Nabi bersabda, "Ada doa antara dua Adzan (Adzan dan Iqama), ada doa antara dua Adzan." Dan kemudian sambil mengucapkannya untuk ketiga kalinya dia menambahkan, "Untuk orang yang ingin (berdoa).
Teks Hadis & Referensi
Nabi (ﷺ) bersabda, "Ada shalat di antara dua Adzan (Adzan dan Iqamah), ada shalat di antara dua Adzan." Dan kemudian saat mengatakannya untuk ketiga kalinya, beliau menambahkan, "Bagi yang ingin (shalat)."
Sumber: Sahih al-Bukhari 627
Komentar tentang Makna
Hadis mulia ini menetapkan legitimasi dan keutamaan melaksanakan shalat sunnah (nafilah) selama periode antara Adzan (panggilan pertama untuk shalat) dan Iqamah (panggilan kedua tepat sebelum shalat berjamaah). Pengulangan Nabi menekankan pentingnya kesempatan ini.

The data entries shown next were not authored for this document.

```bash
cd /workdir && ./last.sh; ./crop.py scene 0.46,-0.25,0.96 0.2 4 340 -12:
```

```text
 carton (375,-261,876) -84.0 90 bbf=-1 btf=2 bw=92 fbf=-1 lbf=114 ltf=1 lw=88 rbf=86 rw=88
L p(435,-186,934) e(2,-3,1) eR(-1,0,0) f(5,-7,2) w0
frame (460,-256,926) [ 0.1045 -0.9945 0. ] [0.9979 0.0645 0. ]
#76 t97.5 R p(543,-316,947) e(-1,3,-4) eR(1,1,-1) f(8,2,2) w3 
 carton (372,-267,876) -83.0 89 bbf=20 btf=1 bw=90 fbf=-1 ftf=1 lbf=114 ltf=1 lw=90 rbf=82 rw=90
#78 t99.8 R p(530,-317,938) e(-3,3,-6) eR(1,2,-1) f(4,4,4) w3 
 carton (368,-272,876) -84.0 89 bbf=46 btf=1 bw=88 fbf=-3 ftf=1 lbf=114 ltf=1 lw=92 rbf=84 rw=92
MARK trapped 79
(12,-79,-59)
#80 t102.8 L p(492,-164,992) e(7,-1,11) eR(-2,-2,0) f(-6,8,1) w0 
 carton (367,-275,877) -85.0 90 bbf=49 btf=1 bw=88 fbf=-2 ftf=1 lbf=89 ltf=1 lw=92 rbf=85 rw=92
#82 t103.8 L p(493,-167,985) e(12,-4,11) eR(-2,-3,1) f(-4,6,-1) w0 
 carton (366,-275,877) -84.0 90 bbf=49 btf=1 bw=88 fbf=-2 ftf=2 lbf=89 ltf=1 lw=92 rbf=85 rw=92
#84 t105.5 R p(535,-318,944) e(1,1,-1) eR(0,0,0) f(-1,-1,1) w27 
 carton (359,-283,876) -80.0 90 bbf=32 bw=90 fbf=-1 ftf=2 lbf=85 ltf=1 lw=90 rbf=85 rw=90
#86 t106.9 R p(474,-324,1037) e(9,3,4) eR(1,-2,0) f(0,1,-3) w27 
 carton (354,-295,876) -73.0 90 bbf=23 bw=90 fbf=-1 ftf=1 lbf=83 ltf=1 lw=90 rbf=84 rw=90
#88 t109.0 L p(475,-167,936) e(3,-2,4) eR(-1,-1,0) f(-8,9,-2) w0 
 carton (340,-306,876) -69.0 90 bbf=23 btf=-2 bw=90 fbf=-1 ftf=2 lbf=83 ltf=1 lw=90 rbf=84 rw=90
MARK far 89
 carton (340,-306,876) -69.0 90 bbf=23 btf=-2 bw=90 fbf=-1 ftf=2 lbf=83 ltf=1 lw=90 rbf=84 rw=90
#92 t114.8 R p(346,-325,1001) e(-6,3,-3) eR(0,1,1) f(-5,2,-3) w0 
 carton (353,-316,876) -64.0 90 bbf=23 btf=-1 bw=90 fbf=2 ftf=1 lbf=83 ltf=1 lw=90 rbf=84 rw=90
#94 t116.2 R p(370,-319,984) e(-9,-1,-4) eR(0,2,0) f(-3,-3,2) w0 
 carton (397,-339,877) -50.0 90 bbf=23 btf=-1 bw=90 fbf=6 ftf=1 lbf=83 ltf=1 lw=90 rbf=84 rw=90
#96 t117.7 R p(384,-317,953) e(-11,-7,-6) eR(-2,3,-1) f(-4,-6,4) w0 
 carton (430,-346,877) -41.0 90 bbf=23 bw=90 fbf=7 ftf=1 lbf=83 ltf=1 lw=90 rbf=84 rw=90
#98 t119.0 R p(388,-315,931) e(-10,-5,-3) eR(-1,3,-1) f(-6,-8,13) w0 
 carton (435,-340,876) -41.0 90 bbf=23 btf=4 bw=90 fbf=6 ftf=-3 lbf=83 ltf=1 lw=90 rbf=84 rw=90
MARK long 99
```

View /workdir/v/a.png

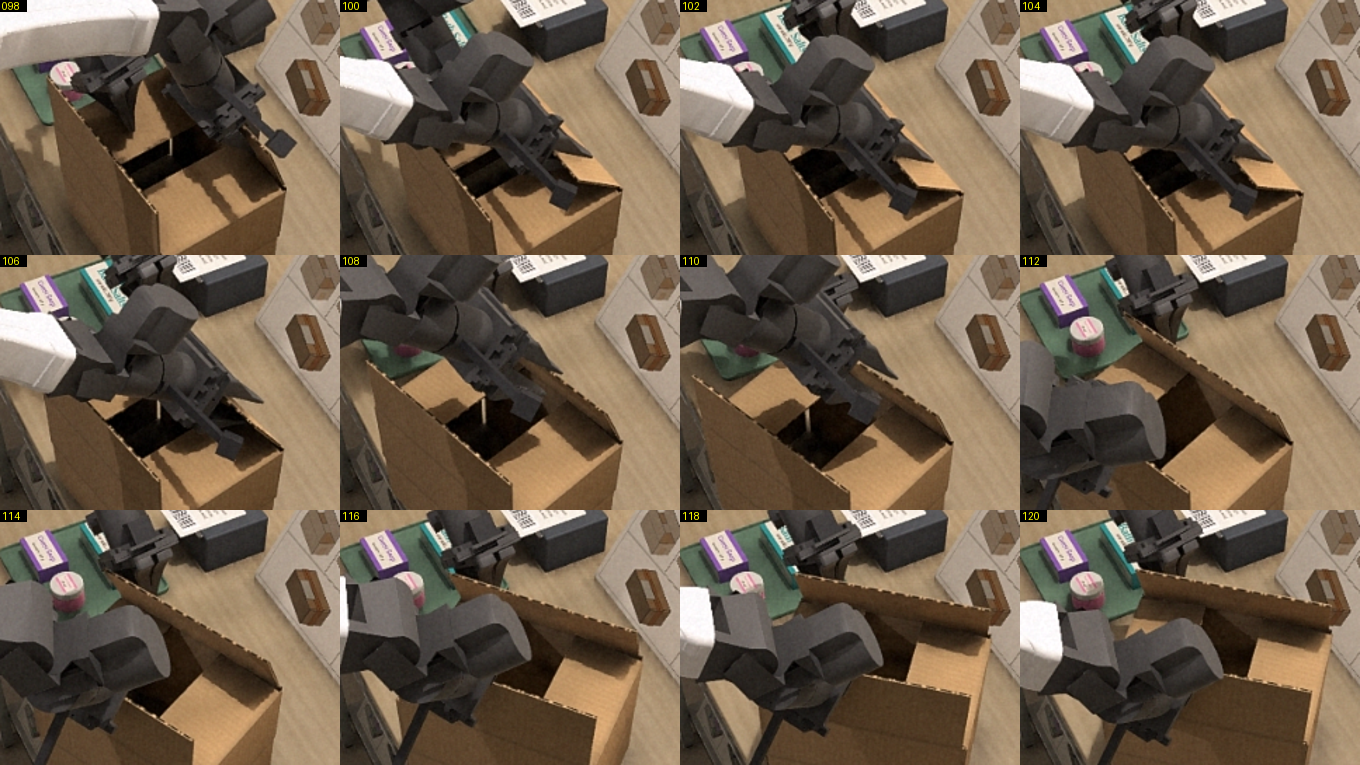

Frasa "bagi yang ingin" menunjukkan ini adalah perbuatan yang disarankan (mustahabb), bukan wajib (wajib). Ini menunjukkan rahmat Allah dalam menyediakan banyak kesempatan untuk ibadah di luar shalat wajib.
Interpretasi Ulama
Imam al-Nawawi menjelaskan ini merujuk pada dua rakaat shalat Sunnah sebelum shalat Fajr wajib. Ulama lain mencakup shalat sunnah apa pun yang dilakukan selama interval ini.
Ibn Hajar al-Asqalani mencatat hikmah dalam waktu ini: ini mempersiapkan hati untuk shalat wajib, mengisi waktu menunggu dengan ibadah, dan mengikuti Sunnah datang lebih awal ke masjid.
Aplikasi Praktis
Umat Muslim harus memanfaatkan waktu antara Adzan dan Iqamah untuk shalat sunnah, terutama dua rakaat sebelum Fajr dan shalat Sunnah sebelum shalat wajib lainnya.
Praktik ini mendekatkan seseorang kepada Allah, meningkatkan pahala, dan mengikuti bimbingan Nabi dalam memanfaatkan setiap momen untuk ibadah.